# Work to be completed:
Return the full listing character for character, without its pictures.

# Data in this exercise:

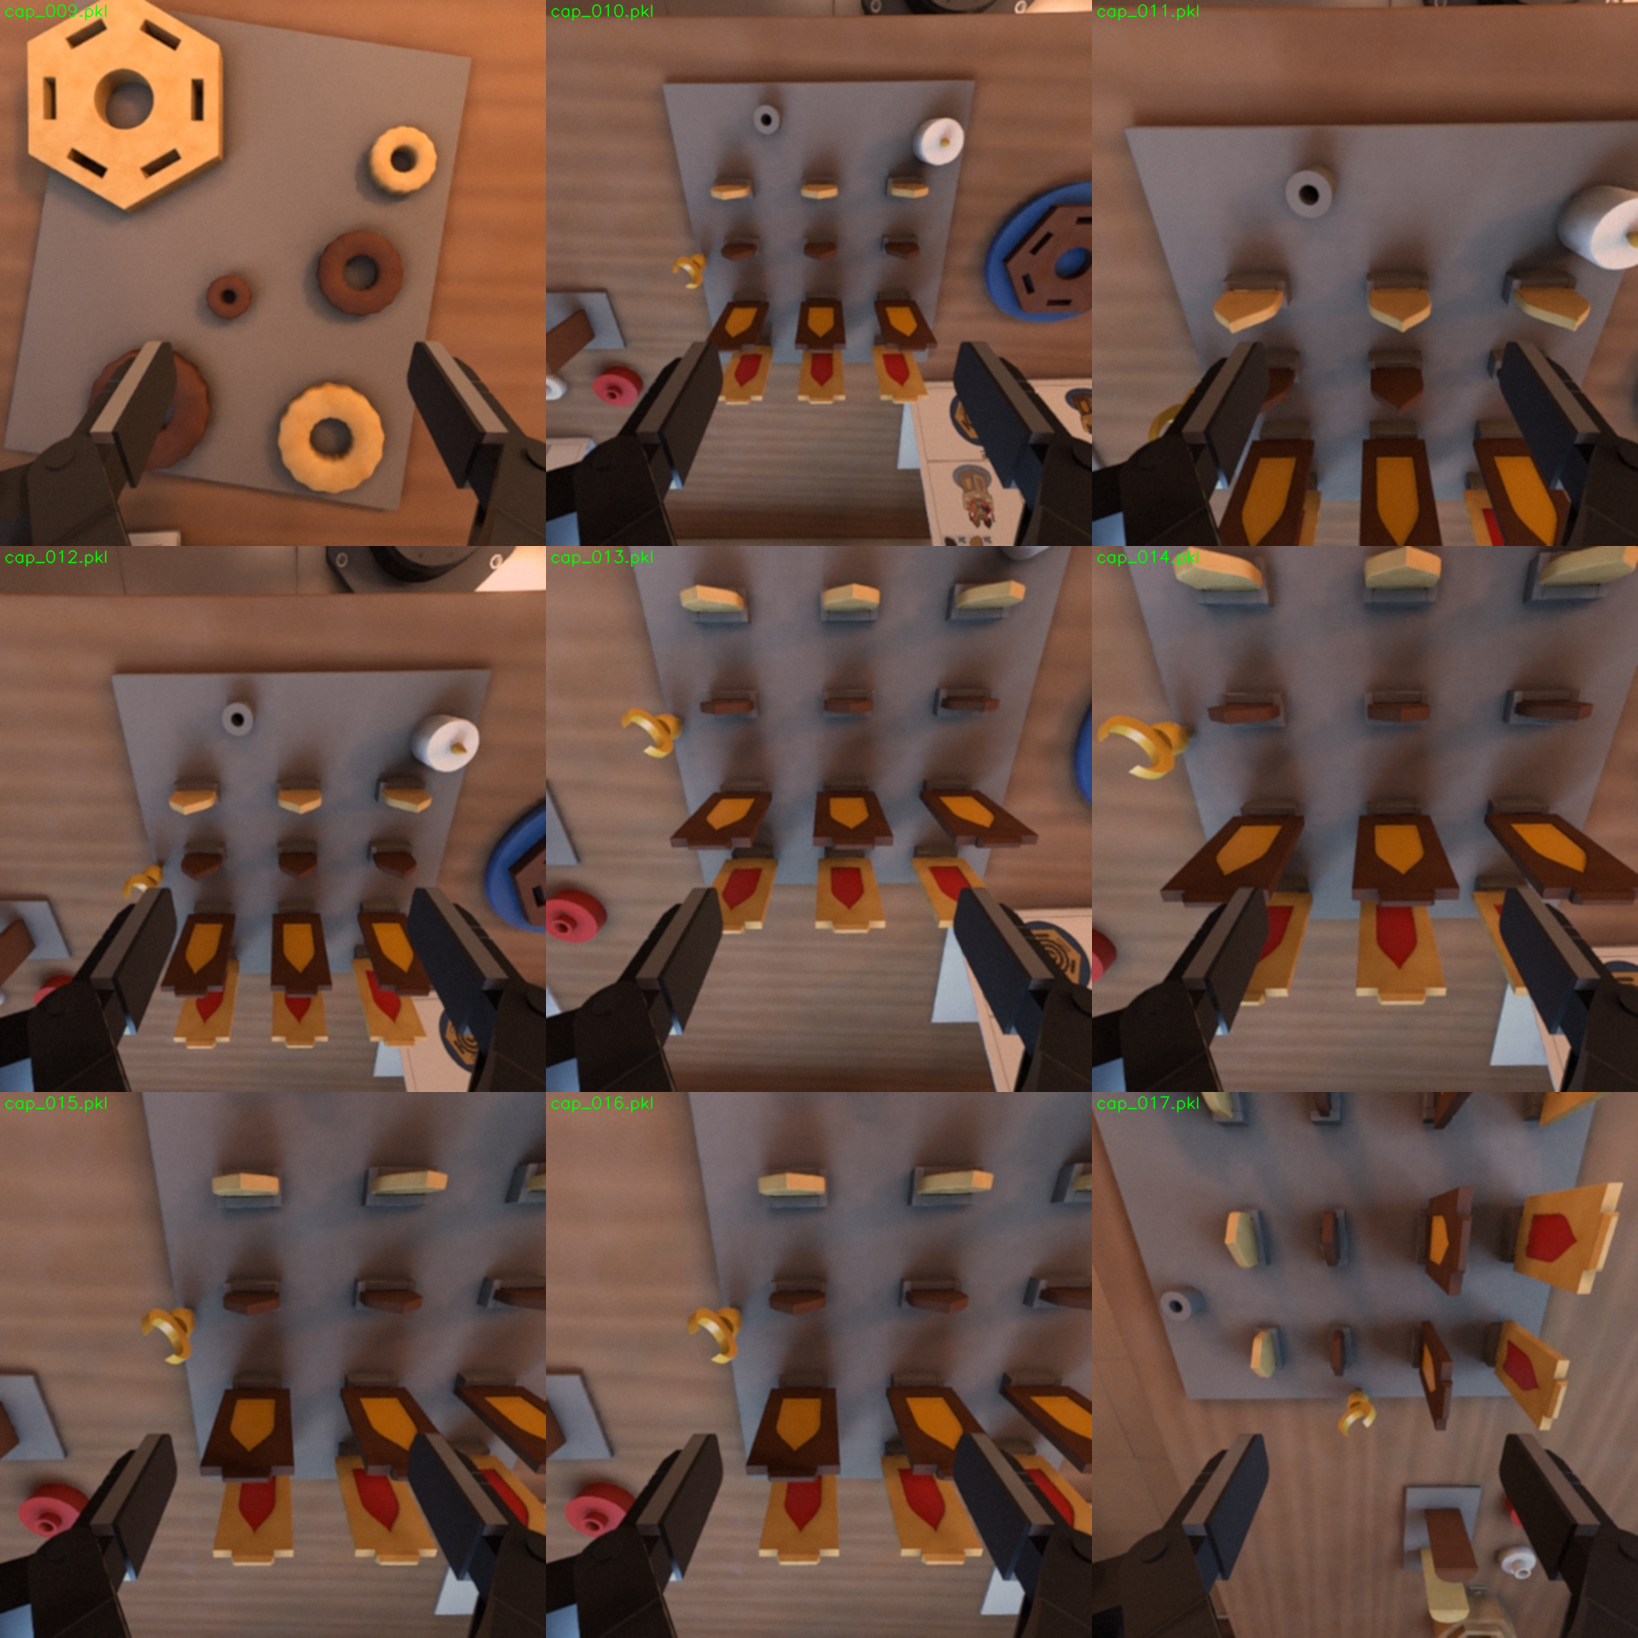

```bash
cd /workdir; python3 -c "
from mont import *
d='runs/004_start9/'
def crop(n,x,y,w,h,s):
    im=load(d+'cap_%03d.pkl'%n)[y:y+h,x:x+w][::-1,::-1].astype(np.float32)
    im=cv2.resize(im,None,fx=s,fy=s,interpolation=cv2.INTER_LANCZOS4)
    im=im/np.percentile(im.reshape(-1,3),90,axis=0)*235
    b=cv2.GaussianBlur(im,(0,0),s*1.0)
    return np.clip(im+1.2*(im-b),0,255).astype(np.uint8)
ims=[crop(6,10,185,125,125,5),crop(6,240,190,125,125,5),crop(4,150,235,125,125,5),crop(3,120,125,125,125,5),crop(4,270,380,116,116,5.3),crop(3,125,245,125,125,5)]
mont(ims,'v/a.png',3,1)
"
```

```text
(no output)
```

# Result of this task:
```bash
cd /workdir; python3 -c "
from mont import *
d='runs/004_start9/'
def crop(n,x,y,w,h,s):
    im=load(d+'cap_%03d.pkl'%n)[y:y+h,x:x+w][::-1,::-1].astype(np.float32)
    im=cv2.resize(im,None,fx=s,fy=s,interpolation=cv2.INTER_LANCZOS4)
    im=im/np.percentile(im.reshape(-1,3),90,axis=0)*235
    b=cv2.GaussianBlur(im,(0,0),s*1.0)
    return np.clip(im+1.2*(im-b),0,255).astype(np.uint8)
ims=[crop(6,10,185,125,125,5),crop(6,240,190,125,125,5),crop(4,150,235,125,125,5),crop(3,120,125,125,125,5),crop(4,270,380,116,116,5.3),crop(3,125,245,125,125,5)]
mont(ims,'v/a.png',3,1)
"
```

```text
(no output)
```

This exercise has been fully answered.